Blair ignored Parliament, Iraq probe told

February 03, 2010 12:11 am | Updated December 15, 2016 04:29 am IST - LONDON

Britain's former International Development Secretary Clare Short, leaves after giving evidence at a hearing of the Iraq Inquiry, at the Queen Elizabeth II Conference Centre, London on Tuesday. Photo: AP.

Britain's former International Development Secretary Clare Short, leaves after giving evidence at a hearing of the Iraq Inquiry, at the Queen Elizabeth II Conference Centre, London on Tuesday. Photo: AP.

Clare Short, who resigned from the government in protest over the Iraq invasion and now sits in the Commons as an independent MP, on Tuesday accused the former Prime Minister, Tony Blair, of treating Parliament as a “rubber stamp” to get its backing for the invasion.

Giving evidence before the Iraq inquiry, Ms. Short, who was Secretary of State for International Development at the time, said Mr. Blair and his “mates” took all the crucial decisions relating to the invasion, ignoring the Cabinet and Parliament.

“Everything was done on a wing and a prayer,” she said.

A five-member committee, chaired by John Chilcot, a retired civil servant, is conducting the inquiry aimed at learning “lessons” from the Iraq invasion.

Ms. Short’s evidence came amid reports that Mr. Blair may be recalled by the committee to reconcile “inconsistencies” in his testimony last week. These are said to relate to the then Attorney-General Lord Goldsmith’s advice on the legality of the war.

Ms. Short, who resigned two months after the invasion, said she was “shocked” by Lord Goldsmith’s advice that the war was legal.

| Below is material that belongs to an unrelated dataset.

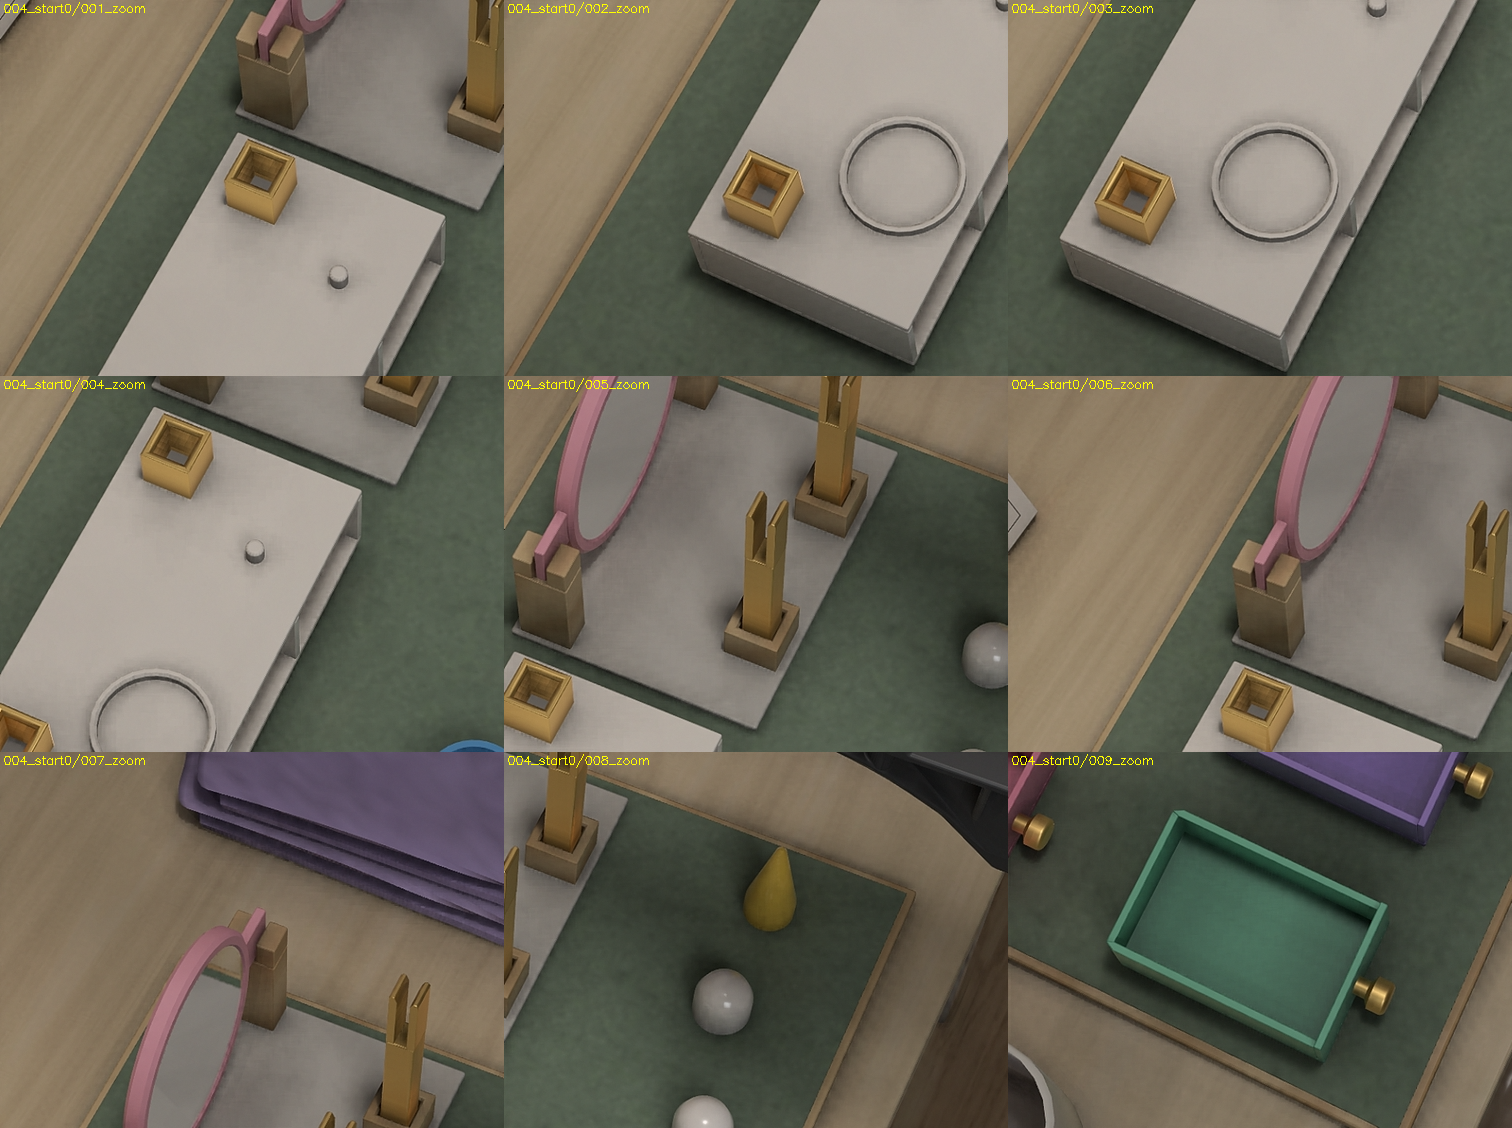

Initially, Lord Goldsmith had doubts about its legality without a second U.N. resolution authorising military action but days before the invasion he gave it the go-ahead, allegedly under pressure from the Blair administration.

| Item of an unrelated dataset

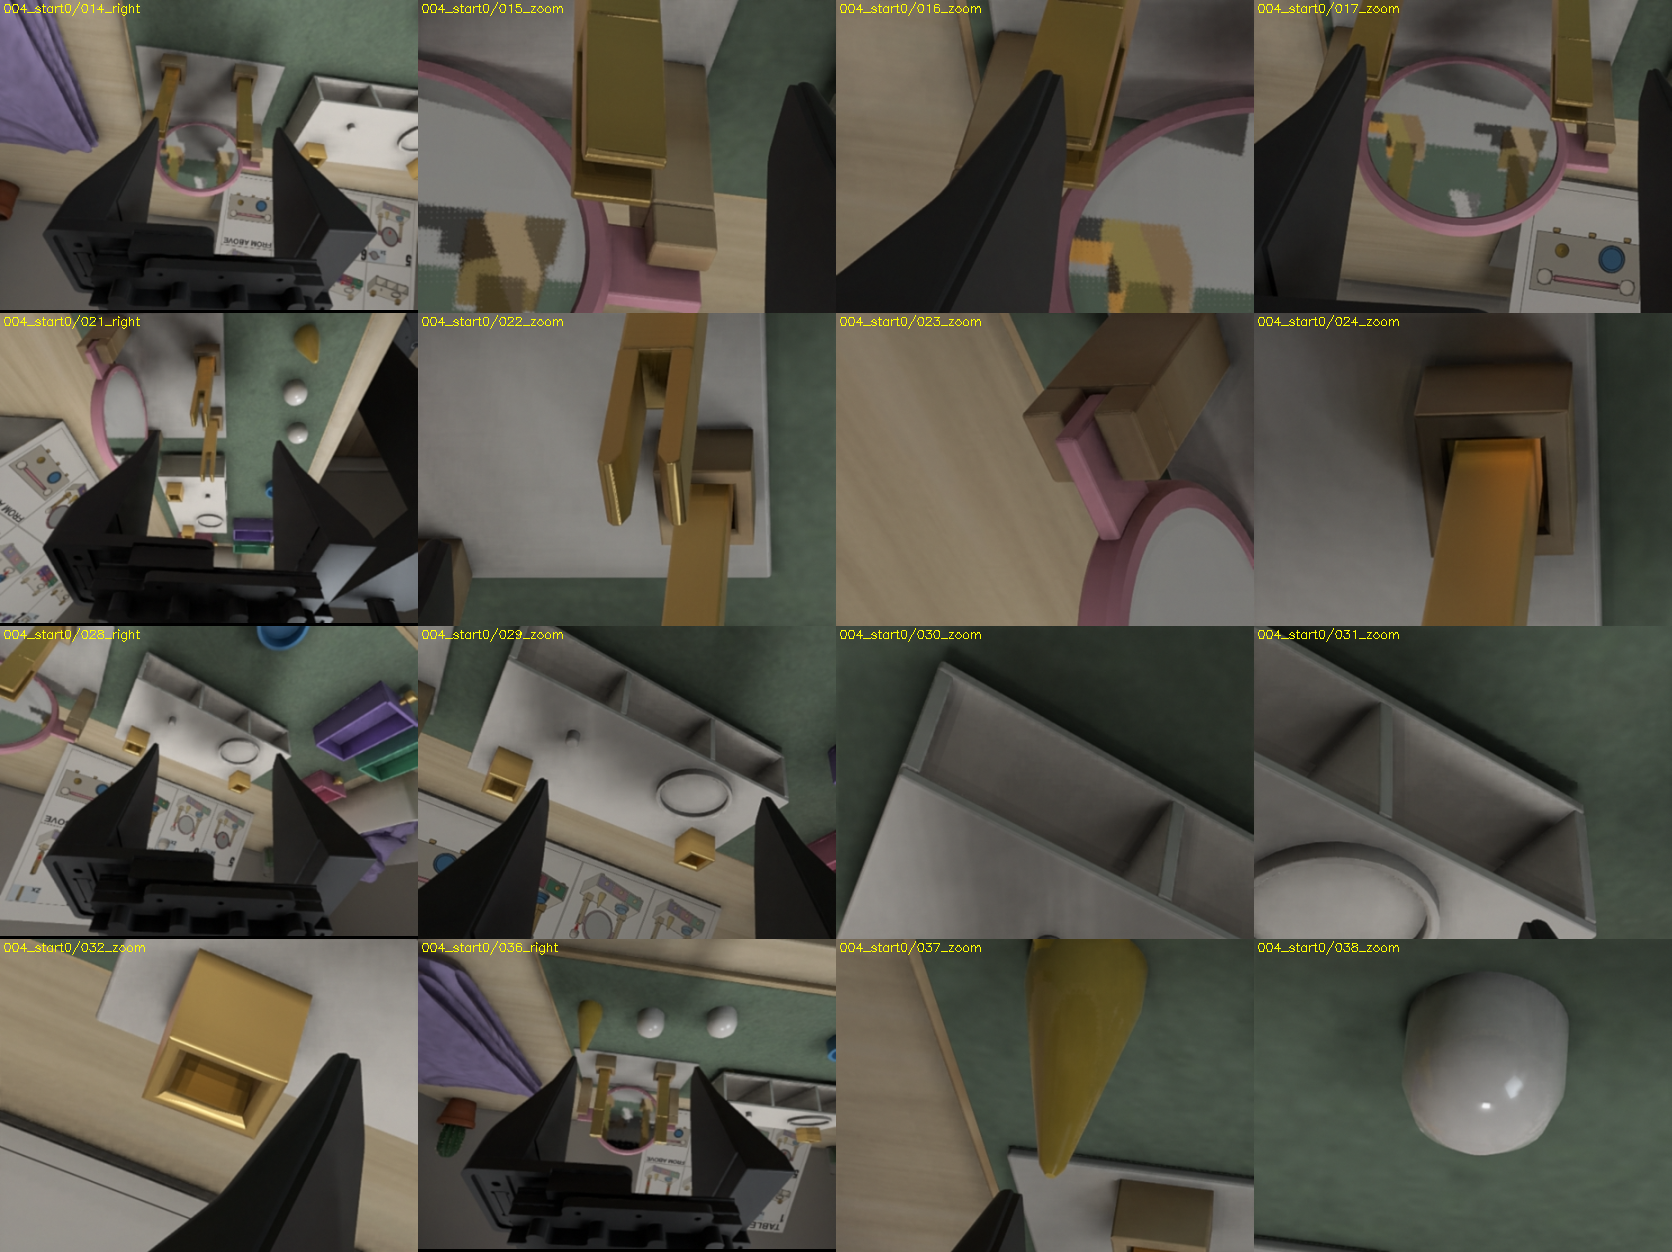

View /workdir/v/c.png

She said that in light of the facts that had since emerged about Lord Goldsmith’s “doubts and his changes of opinion”, she believed that the Cabinet was misled.

“I think for the Attorney-General to come and say there’s unequivocal legal authority to go war was misleading.”

“I think he misled the Cabinet. He certainly misled me, but people let it through,” she said describing the invasion as “historically inaccurate”.